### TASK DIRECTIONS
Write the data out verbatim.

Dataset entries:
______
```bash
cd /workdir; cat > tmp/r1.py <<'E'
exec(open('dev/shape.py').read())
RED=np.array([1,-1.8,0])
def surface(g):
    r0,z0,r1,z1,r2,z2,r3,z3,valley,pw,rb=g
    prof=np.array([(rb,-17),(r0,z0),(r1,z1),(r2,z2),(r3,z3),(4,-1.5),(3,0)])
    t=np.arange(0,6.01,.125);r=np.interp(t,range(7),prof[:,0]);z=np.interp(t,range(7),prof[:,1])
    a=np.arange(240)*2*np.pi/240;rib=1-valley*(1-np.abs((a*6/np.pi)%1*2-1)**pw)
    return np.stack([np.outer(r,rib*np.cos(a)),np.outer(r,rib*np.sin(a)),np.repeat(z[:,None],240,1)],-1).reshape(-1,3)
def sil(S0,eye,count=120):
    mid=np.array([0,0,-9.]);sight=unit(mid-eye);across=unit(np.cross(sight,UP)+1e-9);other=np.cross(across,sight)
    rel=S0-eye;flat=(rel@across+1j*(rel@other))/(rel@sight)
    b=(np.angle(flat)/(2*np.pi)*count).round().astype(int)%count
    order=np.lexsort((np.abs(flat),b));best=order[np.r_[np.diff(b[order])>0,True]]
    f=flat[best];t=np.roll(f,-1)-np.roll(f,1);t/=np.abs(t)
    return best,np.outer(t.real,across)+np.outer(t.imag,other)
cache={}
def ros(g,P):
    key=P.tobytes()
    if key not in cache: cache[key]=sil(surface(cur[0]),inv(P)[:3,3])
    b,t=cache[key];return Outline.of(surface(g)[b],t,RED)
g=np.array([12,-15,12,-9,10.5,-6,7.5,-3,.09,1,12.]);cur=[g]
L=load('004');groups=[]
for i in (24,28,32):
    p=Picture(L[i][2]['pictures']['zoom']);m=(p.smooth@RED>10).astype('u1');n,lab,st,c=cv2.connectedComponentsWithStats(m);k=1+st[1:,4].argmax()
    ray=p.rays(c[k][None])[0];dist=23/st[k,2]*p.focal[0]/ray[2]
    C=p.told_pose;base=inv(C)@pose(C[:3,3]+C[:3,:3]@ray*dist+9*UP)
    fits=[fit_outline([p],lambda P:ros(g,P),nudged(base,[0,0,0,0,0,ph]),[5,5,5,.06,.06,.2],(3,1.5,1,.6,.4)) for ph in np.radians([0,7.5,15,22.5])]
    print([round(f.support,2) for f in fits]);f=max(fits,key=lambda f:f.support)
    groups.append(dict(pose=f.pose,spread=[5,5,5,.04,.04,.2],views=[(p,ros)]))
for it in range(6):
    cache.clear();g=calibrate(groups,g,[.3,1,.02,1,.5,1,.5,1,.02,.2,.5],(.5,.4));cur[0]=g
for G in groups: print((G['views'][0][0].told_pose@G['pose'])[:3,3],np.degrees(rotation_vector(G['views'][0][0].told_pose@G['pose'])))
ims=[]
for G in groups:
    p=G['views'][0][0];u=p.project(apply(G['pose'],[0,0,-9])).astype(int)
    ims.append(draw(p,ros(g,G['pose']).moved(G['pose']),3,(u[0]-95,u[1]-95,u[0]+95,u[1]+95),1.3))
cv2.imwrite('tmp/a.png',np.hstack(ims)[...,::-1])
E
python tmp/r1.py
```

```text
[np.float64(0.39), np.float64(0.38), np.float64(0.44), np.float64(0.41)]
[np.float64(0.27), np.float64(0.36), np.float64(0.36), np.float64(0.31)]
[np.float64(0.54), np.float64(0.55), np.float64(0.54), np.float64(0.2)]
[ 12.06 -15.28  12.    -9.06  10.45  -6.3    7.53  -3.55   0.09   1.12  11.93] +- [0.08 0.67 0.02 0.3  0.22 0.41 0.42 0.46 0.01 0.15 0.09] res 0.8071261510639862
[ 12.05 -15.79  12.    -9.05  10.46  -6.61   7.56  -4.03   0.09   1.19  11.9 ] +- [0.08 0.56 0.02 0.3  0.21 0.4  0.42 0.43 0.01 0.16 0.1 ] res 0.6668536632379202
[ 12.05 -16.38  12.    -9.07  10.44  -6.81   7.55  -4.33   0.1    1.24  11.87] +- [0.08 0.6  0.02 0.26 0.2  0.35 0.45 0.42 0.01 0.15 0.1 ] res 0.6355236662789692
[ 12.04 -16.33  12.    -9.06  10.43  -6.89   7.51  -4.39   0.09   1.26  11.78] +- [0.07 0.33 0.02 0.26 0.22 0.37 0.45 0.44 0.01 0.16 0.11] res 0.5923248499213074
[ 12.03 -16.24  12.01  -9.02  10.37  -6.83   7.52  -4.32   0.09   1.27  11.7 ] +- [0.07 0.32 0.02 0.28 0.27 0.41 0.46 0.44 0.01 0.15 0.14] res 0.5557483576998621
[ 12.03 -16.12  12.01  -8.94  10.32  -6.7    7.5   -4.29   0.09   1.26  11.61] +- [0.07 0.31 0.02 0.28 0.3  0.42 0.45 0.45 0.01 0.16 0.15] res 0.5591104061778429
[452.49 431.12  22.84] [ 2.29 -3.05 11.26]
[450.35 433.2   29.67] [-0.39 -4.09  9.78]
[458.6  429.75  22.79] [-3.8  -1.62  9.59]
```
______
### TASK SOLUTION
```bash
cd /workdir; cat > tmp/r1.py <<'E'
exec(open('dev/shape.py').read())
RED=np.array([1,-1.8,0])
def surface(g):
    r0,z0,r1,z1,r2,z2,r3,z3,valley,pw,rb=g
    prof=np.array([(rb,-17),(r0,z0),(r1,z1),(r2,z2),(r3,z3),(4,-1.5),(3,0)])
    t=np.arange(0,6.01,.125);r=np.interp(t,range(7),prof[:,0]);z=np.interp(t,range(7),prof[:,1])
    a=np.arange(240)*2*np.pi/240;rib=1-valley*(1-np.abs((a*6/np.pi)%1*2-1)**pw)
    return np.stack([np.outer(r,rib*np.cos(a)),np.outer(r,rib*np.sin(a)),np.repeat(z[:,None],240,1)],-1).reshape(-1,3)
def sil(S0,eye,count=120):
    mid=np.array([0,0,-9.]);sight=unit(mid-eye);across=unit(np.cross(sight,UP)+1e-9);other=np.cross(across,sight)
    rel=S0-eye;flat=(rel@across+1j*(rel@other))/(rel@sight)
    b=(np.angle(flat)/(2*np.pi)*count).round().astype(int)%count
    order=np.lexsort((np.abs(flat),b));best=order[np.r_[np.diff(b[order])>0,True]]
    f=flat[best];t=np.roll(f,-1)-np.roll(f,1);t/=np.abs(t)
    return best,np.outer(t.real,across)+np.outer(t.imag,other)
cache={}
def ros(g,P):
    key=P.tobytes()
    if key not in cache: cache[key]=sil(surface(cur[0]),inv(P)[:3,3])
    b,t=cache[key];return Outline.of(surface(g)[b],t,RED)
g=np.array([12,-15,12,-9,10.5,-6,7.5,-3,.09,1,12.]);cur=[g]
L=load('004');groups=[]
for i in (24,28,32):
    p=Picture(L[i][2]['pictures']['zoom']);m=(p.smooth@RED>10).astype('u1');n,lab,st,c=cv2.connectedComponentsWithStats(m);k=1+st[1:,4].argmax()
    ray=p.rays(c[k][None])[0];dist=23/st[k,2]*p.focal[0]/ray[2]
    C=p.told_pose;base=inv(C)@pose(C[:3,3]+C[:3,:3]@ray*dist+9*UP)
    fits=[fit_outline([p],lambda P:ros(g,P),nudged(base,[0,0,0,0,0,ph]),[5,5,5,.06,.06,.2],(3,1.5,1,.6,.4)) for ph in np.radians([0,7.5,15,22.5])]
    print([round(f.support,2) for f in fits]);f=max(fits,key=lambda f:f.support)
    groups.append(dict(pose=f.pose,spread=[5,5,5,.04,.04,.2],views=[(p,ros)]))
for it in range(6):
    cache.clear();g=calibrate(groups,g,[.3,1,.02,1,.5,1,.5,1,.02,.2,.5],(.5,.4));cur[0]=g
for G in groups: print((G['views'][0][0].told_pose@G['pose'])[:3,3],np.degrees(rotation_vector(G['views'][0][0].told_pose@G['pose'])))
ims=[]
for G in groups:
    p=G['views'][0][0];u=p.project(apply(G['pose'],[0,0,-9])).astype(int)
    ims.append(draw(p,ros(g,G['pose']).moved(G['pose']),3,(u[0]-95,u[1]-95,u[0]+95,u[1]+95),1.3))
cv2.imwrite('tmp/a.png',np.hstack(ims)[...,::-1])
E
python tmp/r1.py
```

```text
[np.float64(0.39), np.float64(0.38), np.float64(0.44), np.float64(0.41)]
[np.float64(0.27), np.float64(0.36), np.float64(0.36), np.float64(0.31)]
[np.float64(0.54), np.float64(0.55), np.float64(0.54), np.float64(0.2)]
[ 12.06 -15.28  12.    -9.06  10.45  -6.3    7.53  -3.55   0.09   1.12  11.93] +- [0.08 0.67 0.02 0.3  0.22 0.41 0.42 0.46 0.01 0.15 0.09] res 0.8071261510639862
[ 12.05 -15.79  12.    -9.05  10.46  -6.61   7.56  -4.03   0.09   1.19  11.9 ] +- [0.08 0.56 0.02 0.3  0.21 0.4  0.42 0.43 0.01 0.16 0.1 ] res 0.6668536632379202
[ 12.05 -16.38  12.    -9.07  10.44  -6.81   7.55  -4.33   0.1    1.24  11.87] +- [0.08 0.6  0.02 0.26 0.2  0.35 0.45 0.42 0.01 0.15 0.1 ] res 0.6355236662789692
[ 12.04 -16.33  12.    -9.06  10.43  -6.89   7.51  -4.39   0.09   1.26  11.78] +- [0.07 0.33 0.02 0.26 0.22 0.37 0.45 0.44 0.01 0.16 0.11] res 0.5923248499213074
[ 12.03 -16.24  12.01  -9.02  10.37  -6.83   7.52  -4.32   0.09   1.27  11.7 ] +- [0.07 0.32 0.02 0.28 0.27 0.41 0.46 0.44 0.01 0.15 0.14] res 0.5557483576998621
[ 12.03 -16.12  12.01  -8.94  10.32  -6.7    7.5   -4.29   0.09   1.26  11.61] +- [0.07 0.31 0.02 0.28 0.3  0.42 0.45 0.45 0.01 0.16 0.15] res 0.5591104061778429
[452.49 431.12  22.84] [ 2.29 -3.05 11.26]
[450.35 433.2   29.67] [-0.39 -4.09  9.78]
[458.6  429.75  22.79] [-3.8  -1.62  9.59]
```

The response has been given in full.